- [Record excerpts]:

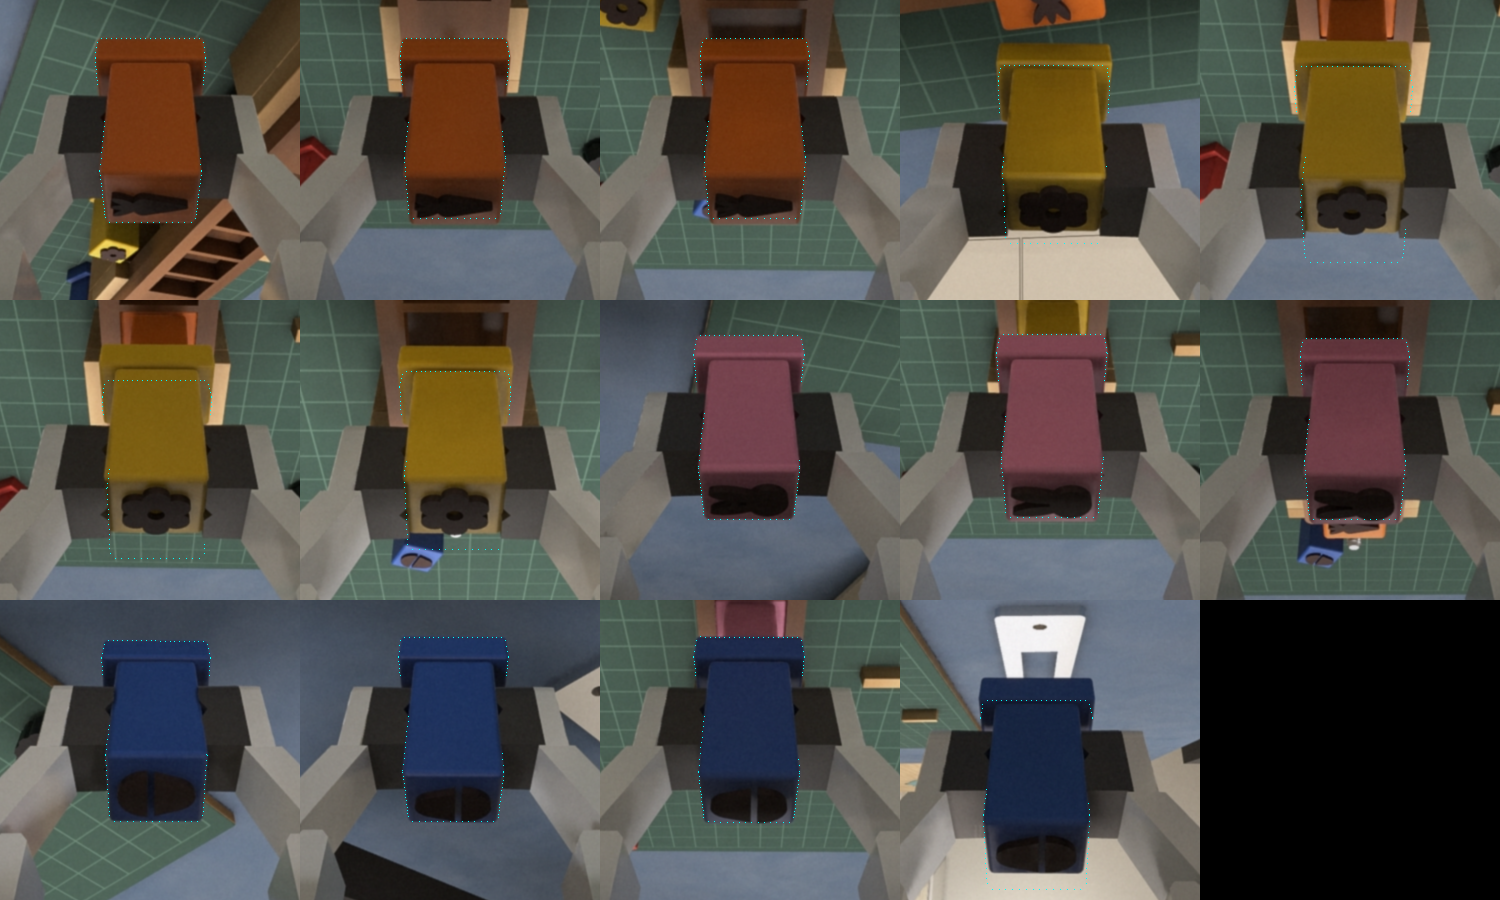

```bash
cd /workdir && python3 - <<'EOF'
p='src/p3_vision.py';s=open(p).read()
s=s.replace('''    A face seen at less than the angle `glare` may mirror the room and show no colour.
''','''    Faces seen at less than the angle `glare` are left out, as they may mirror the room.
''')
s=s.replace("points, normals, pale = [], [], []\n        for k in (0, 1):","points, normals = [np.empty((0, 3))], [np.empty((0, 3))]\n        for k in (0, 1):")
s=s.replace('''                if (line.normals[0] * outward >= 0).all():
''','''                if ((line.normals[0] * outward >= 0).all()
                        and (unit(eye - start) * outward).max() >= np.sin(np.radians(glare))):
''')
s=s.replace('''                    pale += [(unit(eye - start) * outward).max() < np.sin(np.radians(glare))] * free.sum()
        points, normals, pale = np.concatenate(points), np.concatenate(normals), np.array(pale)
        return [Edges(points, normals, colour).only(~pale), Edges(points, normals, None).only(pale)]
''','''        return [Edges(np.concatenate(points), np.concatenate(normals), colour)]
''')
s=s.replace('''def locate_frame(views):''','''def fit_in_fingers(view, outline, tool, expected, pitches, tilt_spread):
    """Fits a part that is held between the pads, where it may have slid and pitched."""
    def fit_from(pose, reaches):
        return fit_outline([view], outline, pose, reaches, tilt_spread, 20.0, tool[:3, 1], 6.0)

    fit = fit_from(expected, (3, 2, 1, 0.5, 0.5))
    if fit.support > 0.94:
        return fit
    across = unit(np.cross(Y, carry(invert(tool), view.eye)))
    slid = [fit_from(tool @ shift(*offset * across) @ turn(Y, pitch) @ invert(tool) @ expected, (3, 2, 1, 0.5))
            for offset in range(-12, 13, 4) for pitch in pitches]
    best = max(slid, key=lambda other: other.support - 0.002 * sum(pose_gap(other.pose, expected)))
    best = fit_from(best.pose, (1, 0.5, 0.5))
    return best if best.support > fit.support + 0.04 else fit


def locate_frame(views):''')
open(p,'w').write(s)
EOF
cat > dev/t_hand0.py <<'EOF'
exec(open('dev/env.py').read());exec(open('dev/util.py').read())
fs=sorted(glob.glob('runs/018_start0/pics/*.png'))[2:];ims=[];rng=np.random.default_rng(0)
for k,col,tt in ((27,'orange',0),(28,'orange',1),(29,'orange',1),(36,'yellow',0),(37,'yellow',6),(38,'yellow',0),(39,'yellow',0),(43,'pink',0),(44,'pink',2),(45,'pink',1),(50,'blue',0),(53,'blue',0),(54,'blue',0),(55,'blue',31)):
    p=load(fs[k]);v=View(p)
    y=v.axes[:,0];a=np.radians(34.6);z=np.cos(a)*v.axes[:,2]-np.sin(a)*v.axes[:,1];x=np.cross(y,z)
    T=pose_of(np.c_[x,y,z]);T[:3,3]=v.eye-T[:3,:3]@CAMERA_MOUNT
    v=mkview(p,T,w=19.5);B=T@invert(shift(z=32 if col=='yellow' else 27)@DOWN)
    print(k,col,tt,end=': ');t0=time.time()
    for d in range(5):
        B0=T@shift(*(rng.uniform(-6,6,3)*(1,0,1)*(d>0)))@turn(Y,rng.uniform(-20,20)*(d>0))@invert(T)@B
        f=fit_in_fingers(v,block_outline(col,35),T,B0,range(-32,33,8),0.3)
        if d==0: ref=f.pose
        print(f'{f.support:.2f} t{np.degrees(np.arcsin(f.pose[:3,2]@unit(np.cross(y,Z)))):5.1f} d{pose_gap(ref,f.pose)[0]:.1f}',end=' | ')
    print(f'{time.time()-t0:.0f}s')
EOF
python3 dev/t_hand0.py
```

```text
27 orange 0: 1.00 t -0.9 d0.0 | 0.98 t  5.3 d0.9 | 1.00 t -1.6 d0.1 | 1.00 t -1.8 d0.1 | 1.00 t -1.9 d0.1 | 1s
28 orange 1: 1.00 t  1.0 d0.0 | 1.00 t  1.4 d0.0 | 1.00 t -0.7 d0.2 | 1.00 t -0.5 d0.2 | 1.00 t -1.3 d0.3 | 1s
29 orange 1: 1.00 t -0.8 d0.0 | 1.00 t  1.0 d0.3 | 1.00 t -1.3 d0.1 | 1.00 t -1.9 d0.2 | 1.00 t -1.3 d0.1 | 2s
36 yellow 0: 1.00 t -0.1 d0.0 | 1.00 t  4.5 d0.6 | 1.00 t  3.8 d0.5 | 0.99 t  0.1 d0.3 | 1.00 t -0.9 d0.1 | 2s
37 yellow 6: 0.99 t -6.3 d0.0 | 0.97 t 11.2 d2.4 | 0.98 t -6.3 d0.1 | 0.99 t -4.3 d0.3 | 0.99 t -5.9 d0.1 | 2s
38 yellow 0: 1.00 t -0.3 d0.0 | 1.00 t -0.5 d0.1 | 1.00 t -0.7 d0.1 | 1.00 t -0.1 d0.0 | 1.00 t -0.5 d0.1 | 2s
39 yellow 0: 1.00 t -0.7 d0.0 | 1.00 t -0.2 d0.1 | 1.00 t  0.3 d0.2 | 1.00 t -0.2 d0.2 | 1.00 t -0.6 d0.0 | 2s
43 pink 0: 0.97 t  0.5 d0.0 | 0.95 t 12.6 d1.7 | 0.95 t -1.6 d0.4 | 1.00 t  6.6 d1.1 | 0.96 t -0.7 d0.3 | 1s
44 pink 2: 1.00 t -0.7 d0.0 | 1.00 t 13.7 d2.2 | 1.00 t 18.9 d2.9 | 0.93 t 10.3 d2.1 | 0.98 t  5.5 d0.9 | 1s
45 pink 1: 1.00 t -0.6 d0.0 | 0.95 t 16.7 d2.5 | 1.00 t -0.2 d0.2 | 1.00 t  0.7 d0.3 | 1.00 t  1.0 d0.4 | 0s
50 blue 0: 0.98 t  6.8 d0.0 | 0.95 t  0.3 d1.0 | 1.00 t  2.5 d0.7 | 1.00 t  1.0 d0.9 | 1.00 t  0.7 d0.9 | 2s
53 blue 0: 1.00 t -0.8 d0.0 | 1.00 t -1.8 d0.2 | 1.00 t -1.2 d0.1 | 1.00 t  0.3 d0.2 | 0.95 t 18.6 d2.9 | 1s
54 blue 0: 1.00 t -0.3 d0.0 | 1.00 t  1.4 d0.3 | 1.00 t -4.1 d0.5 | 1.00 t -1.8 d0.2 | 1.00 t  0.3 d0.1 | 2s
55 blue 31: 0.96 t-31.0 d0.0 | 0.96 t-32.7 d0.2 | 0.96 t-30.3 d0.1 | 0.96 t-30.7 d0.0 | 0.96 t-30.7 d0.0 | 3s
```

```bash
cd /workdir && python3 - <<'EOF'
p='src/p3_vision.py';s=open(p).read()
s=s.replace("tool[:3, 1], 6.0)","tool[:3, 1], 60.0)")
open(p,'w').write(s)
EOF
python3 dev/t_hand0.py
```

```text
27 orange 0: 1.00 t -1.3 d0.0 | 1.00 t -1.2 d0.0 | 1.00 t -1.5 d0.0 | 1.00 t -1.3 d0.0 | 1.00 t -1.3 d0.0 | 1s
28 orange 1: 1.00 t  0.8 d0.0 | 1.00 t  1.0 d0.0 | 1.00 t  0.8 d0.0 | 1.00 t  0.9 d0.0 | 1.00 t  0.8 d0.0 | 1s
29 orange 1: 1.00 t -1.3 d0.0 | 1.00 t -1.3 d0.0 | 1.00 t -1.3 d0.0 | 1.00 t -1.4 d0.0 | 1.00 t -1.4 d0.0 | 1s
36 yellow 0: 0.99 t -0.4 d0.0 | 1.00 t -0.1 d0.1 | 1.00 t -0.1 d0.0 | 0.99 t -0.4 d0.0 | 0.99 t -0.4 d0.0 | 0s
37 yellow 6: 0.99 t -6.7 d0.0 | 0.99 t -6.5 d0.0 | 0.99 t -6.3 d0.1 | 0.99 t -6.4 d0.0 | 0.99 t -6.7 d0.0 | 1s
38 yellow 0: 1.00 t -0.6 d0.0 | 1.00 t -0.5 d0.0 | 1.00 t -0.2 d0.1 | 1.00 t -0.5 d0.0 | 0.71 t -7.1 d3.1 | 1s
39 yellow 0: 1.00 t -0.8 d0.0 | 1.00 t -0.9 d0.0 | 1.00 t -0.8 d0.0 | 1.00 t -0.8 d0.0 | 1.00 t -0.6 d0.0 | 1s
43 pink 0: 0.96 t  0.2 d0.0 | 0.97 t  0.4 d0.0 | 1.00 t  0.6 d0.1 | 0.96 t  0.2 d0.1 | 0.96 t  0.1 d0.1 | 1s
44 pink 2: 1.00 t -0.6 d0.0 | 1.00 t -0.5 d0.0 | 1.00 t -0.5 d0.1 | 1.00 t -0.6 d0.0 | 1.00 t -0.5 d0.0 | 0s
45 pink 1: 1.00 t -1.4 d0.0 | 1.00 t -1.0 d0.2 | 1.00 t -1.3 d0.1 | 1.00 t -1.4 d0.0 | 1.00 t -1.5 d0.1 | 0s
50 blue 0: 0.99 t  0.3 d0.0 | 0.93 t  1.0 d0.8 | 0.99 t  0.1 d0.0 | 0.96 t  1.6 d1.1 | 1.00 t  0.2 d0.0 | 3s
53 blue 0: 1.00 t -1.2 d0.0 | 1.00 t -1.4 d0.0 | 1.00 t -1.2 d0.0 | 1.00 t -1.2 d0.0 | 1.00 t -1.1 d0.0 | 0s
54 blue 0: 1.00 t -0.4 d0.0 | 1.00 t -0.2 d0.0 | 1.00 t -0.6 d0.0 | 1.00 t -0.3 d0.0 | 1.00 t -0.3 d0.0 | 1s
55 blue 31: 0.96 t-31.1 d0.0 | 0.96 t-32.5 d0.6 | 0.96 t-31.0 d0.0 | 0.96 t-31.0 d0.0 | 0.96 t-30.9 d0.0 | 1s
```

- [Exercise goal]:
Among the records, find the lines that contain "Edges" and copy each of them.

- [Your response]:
        return [Edges(points, normals, colour).only(~pale), Edges(points, normals, None).only(pale)]
''','''        return [Edges(np.concatenate(points), np.concatenate(normals), colour)]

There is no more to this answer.